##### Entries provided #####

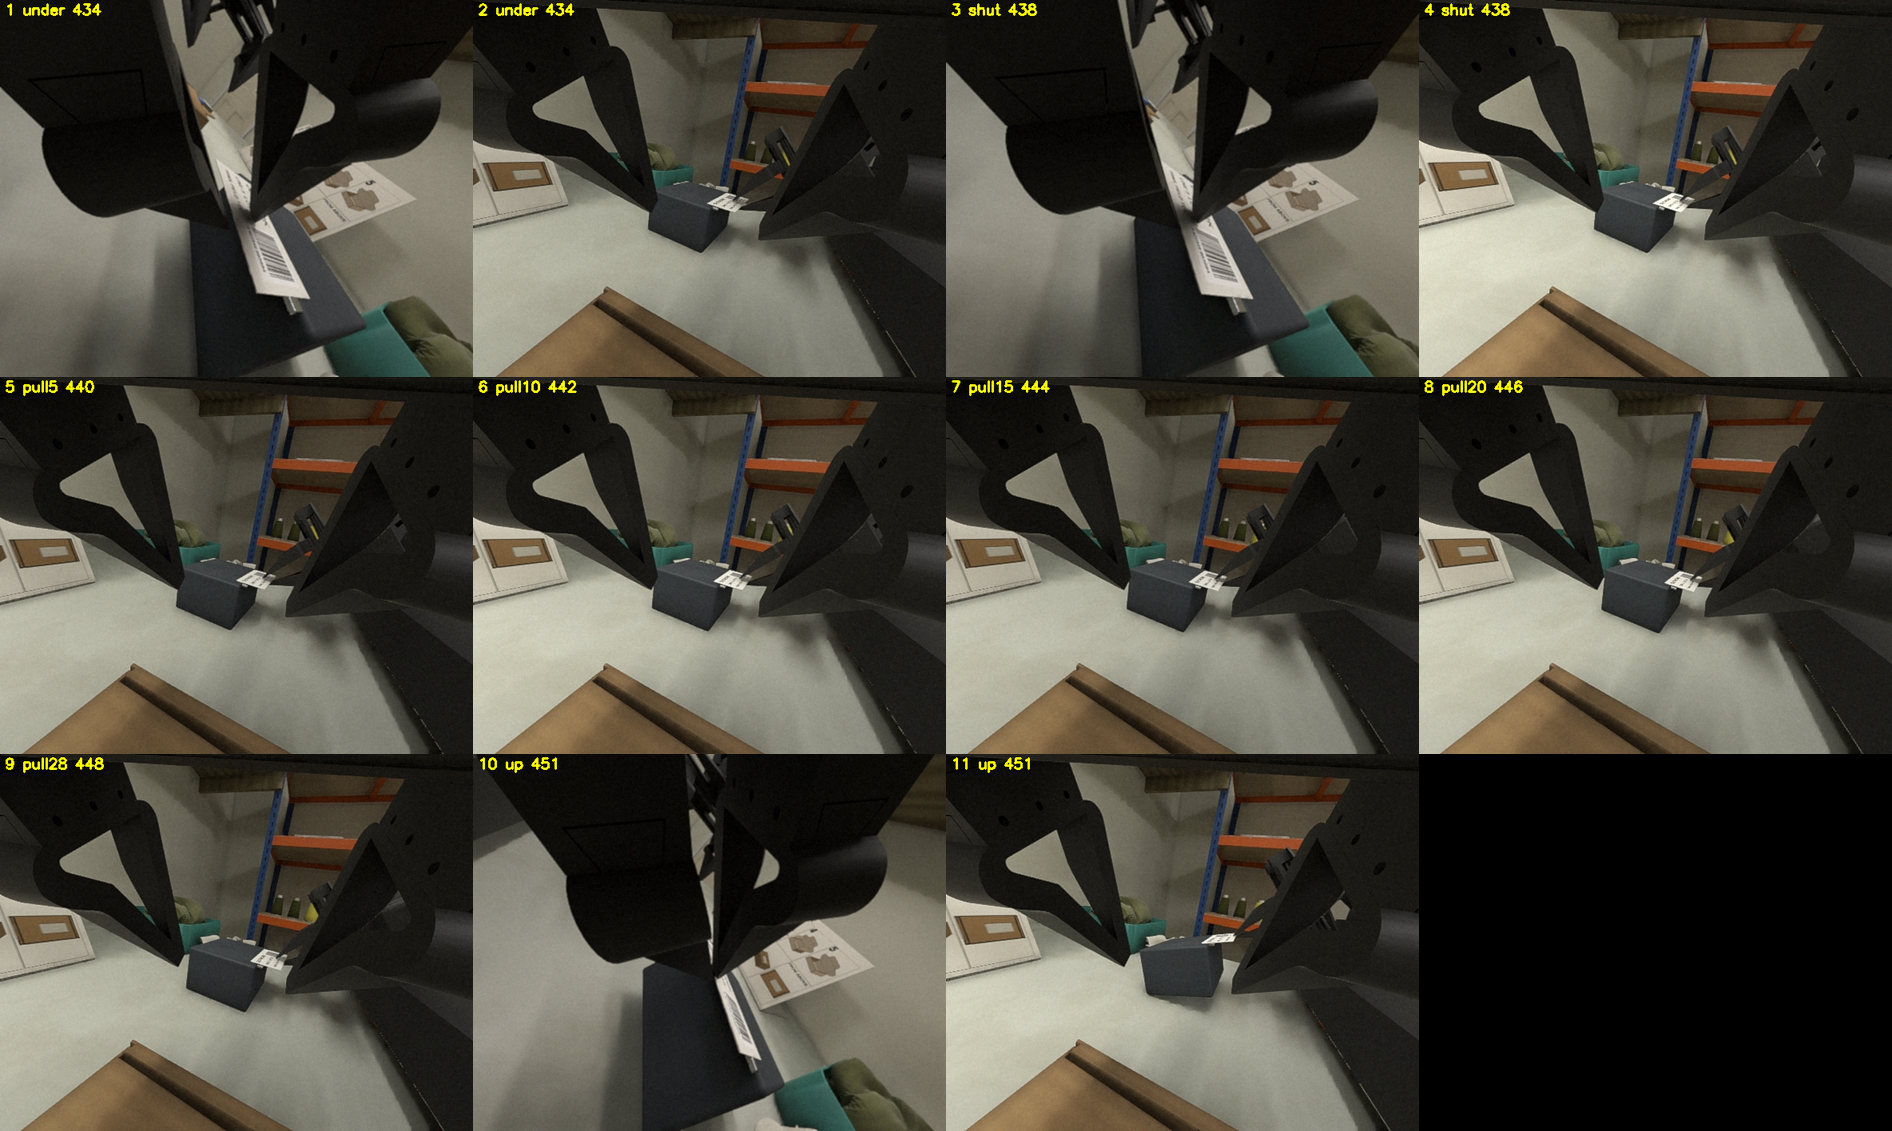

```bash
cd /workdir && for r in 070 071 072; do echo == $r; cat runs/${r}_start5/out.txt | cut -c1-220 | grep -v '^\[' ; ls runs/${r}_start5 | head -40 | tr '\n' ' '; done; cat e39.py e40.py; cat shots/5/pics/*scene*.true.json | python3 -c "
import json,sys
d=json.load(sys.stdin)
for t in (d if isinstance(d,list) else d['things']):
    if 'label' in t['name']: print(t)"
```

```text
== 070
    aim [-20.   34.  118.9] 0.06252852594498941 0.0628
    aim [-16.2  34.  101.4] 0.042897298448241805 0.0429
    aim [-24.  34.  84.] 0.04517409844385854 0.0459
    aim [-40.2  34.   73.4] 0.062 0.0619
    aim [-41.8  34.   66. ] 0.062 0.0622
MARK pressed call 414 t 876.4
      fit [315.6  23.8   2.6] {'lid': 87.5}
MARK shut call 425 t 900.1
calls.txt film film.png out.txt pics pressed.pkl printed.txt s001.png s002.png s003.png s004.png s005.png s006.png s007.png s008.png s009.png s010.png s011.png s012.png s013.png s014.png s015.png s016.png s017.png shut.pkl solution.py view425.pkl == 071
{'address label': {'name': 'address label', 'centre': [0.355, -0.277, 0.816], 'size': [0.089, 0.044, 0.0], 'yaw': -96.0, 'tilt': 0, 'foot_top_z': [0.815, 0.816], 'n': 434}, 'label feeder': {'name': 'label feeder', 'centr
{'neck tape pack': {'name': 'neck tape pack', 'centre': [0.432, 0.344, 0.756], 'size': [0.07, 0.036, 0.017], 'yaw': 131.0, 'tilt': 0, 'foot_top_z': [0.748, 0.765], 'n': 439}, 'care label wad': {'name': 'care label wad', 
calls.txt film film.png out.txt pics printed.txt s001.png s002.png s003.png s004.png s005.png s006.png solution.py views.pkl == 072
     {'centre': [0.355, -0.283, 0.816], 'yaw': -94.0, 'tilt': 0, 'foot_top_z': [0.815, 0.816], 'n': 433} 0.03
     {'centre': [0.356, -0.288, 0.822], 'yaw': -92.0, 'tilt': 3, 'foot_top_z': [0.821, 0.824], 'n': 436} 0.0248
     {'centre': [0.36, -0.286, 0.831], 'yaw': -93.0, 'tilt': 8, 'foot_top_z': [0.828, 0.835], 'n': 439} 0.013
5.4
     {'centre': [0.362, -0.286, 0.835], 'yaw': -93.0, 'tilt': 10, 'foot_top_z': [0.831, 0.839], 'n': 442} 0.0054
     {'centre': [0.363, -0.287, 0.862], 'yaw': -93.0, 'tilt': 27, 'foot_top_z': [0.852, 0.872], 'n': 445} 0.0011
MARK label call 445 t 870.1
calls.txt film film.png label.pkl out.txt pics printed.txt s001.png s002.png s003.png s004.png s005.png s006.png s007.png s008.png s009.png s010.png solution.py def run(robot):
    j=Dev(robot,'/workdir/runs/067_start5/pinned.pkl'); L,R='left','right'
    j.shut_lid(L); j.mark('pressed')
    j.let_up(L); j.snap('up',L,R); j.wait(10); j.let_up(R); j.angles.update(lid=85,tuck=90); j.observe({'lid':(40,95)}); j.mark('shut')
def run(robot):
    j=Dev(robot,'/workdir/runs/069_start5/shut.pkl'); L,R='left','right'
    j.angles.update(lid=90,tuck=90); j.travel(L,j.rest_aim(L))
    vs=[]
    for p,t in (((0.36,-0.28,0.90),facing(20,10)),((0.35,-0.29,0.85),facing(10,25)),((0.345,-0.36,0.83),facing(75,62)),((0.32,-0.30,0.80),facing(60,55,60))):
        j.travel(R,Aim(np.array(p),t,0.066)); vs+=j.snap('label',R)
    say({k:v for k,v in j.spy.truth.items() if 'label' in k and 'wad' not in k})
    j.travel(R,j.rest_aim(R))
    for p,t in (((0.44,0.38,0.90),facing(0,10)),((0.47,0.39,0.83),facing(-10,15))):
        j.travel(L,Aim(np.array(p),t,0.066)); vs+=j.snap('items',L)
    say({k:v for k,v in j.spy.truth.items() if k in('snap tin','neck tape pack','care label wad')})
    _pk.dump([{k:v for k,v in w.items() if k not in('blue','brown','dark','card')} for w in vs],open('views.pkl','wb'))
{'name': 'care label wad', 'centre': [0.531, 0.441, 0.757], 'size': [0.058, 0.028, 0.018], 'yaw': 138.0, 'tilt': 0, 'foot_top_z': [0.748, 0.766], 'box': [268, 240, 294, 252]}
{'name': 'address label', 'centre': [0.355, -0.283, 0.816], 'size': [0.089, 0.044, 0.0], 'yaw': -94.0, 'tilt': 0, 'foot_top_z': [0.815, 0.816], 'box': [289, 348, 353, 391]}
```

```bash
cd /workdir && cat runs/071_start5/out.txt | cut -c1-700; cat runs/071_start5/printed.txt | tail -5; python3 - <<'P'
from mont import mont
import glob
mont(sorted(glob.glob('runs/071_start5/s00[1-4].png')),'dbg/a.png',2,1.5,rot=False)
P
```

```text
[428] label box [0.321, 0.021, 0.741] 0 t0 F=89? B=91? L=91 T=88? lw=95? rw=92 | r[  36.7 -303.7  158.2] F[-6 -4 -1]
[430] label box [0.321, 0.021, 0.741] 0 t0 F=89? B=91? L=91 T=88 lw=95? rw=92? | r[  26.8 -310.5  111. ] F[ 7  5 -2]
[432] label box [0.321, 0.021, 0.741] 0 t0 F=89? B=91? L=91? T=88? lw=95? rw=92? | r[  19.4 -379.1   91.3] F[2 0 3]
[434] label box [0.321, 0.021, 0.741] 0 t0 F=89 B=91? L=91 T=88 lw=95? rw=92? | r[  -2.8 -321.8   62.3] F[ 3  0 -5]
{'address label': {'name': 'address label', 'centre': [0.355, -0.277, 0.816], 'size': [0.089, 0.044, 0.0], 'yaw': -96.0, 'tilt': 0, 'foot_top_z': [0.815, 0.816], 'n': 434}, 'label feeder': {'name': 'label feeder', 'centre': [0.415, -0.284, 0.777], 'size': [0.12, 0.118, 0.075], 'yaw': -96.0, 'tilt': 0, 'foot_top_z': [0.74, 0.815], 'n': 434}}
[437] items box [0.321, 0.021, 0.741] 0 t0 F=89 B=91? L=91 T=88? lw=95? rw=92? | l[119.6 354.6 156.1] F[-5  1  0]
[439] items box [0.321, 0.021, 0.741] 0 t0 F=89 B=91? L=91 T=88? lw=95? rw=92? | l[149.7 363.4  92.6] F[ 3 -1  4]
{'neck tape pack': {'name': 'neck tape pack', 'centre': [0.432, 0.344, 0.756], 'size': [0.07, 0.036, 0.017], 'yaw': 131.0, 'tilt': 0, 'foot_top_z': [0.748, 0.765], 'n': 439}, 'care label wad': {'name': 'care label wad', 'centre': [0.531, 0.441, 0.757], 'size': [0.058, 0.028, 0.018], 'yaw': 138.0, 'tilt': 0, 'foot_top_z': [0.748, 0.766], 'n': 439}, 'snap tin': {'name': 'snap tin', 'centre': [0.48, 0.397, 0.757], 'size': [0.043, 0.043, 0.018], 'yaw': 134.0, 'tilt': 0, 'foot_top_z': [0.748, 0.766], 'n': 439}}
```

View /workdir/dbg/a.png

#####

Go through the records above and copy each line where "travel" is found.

    j.angles.update(lid=90,tuck=90); j.travel(L,j.rest_aim(L))
        j.travel(R,Aim(np.array(p),t,0.066)); vs+=j.snap('label',R)
    j.travel(R,j.rest_aim(R))
        j.travel(L,Aim(np.array(p),t,0.066)); vs+=j.snap('items',L)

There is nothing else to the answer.